Saturday, 22 April 2017

WebSQL bulk insert

I've been playing with WebSQL of late (after all, why wouldn't you play with a deprecated standard?). And I'm loving it for inserting data via Papa Parse, the thing is, it was proving to be really, really slow... right up until I clocked that I was doing it wrong!

The thing is, I was iterating over my data and firing a transaction with an SQL payload for each row of the CSV file I was parsing where I should've been firing a transaction and then iterating over my data and firing off multiple SQL payloads within the single transaction.

This was my first effort:

for (let record of results.data) {
    mydb.transaction(
        t => {
            t.executeSql(`
                INSERT INTO
                  accounts (
                    Date,
                    Company,
                    Account,
                    Amount
                  )
                VALUES (
                  ?,
                  ?,
                  ?,
                  ?
                )`,
                [
                    record.Date,
                    record.Company,
                    record.Account,
                    record.Amount
                ],
                t => {
                    let query = "SELECT COUNT(*) AS total FROM accounts";
                    t.executeSql(
                        query,
                        null,
                        (t, result) => {
                            if (~~result.rows[0].total === tableMetaData.total) {
                                createTable();
                            }
                        },
                        null
                    );
                },
                null
            );
        }
    );
}

Pretty, eh? But it took silly amounts of time to execute and I was planning on inserting 250,000 records.
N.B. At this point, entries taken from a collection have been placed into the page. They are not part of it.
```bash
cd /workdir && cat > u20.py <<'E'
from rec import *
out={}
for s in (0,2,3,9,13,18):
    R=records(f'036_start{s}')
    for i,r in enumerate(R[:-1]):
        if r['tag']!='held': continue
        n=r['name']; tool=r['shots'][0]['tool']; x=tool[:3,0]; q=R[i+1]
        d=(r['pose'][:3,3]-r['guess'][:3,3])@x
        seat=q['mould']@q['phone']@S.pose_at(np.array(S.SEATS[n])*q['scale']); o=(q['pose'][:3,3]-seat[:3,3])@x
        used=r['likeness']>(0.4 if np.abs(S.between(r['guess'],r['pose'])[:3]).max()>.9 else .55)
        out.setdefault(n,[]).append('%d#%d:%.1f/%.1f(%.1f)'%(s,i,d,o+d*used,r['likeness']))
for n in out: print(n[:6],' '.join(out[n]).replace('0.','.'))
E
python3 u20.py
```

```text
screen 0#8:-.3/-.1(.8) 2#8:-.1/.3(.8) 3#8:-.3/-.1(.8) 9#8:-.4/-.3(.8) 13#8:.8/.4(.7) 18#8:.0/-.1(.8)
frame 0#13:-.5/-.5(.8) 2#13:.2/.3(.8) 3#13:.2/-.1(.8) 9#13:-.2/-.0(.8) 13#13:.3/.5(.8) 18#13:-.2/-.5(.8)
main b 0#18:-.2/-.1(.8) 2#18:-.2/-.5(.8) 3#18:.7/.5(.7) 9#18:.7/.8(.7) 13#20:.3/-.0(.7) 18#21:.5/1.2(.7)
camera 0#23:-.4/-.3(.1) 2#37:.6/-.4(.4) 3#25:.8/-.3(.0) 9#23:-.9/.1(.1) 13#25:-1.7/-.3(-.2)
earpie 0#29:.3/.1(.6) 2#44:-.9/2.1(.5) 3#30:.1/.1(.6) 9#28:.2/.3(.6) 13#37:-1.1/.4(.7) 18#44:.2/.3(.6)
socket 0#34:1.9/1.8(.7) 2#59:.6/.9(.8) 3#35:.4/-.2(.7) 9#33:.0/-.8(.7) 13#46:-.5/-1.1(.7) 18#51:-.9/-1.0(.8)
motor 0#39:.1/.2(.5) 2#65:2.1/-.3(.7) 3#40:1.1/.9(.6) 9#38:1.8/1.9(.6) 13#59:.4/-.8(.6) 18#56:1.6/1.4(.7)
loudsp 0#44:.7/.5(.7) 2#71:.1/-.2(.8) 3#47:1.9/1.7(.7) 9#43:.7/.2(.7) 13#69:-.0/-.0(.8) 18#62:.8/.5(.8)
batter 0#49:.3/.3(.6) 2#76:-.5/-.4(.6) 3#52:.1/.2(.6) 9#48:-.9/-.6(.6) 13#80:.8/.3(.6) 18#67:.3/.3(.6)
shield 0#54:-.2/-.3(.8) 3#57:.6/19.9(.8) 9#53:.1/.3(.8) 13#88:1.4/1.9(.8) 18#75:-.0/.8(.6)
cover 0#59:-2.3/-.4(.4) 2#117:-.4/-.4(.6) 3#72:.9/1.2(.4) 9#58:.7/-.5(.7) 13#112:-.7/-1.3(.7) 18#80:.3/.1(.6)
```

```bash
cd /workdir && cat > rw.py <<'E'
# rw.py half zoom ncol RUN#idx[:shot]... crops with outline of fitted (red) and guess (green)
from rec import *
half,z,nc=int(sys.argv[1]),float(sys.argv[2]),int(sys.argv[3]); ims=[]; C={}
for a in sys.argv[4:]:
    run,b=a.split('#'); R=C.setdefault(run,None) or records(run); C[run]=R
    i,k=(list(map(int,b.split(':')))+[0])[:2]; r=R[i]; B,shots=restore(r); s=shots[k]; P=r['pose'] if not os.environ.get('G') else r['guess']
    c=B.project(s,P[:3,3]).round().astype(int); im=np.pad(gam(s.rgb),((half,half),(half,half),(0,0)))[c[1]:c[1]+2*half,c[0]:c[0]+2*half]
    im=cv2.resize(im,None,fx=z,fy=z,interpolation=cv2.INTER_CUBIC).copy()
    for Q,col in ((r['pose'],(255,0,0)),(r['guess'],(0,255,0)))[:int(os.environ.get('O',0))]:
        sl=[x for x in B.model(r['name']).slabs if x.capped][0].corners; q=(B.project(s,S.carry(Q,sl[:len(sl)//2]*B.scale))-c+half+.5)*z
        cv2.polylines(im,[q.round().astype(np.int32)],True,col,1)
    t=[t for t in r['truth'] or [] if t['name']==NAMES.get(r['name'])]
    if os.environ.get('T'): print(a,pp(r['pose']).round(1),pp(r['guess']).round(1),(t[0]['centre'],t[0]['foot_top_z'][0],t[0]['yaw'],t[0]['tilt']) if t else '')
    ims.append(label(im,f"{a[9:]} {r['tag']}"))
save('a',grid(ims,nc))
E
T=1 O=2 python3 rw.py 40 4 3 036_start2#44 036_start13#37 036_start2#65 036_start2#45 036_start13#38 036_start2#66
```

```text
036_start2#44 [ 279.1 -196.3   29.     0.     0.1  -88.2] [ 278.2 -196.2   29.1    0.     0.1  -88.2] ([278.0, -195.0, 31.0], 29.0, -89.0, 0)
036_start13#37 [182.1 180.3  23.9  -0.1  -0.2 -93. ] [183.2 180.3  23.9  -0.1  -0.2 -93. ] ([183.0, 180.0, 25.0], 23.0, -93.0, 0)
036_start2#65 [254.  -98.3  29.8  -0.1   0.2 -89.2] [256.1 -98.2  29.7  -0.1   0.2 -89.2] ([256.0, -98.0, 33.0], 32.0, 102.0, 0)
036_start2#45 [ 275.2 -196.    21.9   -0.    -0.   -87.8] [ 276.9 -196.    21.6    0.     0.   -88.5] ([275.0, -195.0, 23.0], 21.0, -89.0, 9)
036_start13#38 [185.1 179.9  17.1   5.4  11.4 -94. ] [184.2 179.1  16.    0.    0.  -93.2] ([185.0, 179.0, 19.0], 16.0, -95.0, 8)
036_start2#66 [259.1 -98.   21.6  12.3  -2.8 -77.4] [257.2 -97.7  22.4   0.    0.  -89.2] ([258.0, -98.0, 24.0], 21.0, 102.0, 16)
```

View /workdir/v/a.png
It simply wasn't practical to do it that way as it took something like 20 seconds to insert 1000 rows:

RowsTime
100.218
1001.711
100021.111
500090.703

Changing the code to this:

mydb.transaction(t => {
    for (let record of results.data) {
            t.executeSql(`
                INSERT INTO
                  accounts (
                    Date,
                    Company,
                    Account,
                    Amount
                  )
                VALUES (
                  ?,
                  ?,
                  ?,
                  ?
                )`,
                [
                    record.Date,
                    record.Company,
                    record.Account,
                    record.Amount
                ],
                null,
                null
            );
        }
    },
    error => {
        console.log("error", error);
    },
    () => {
        createTable();
    }
);
Produced these results:
RowsTime
100.081
1000.058
10000.083
50000.223

Not only quicker but I've also halved the number of queries as I don't need to check that all the transactions have completed after each insert, sweet eh? After figuring this out I came across a number of posts where the same thing had been discovered by others. Including RICAL and Gavin Pickin. Just a shame it's deprecated.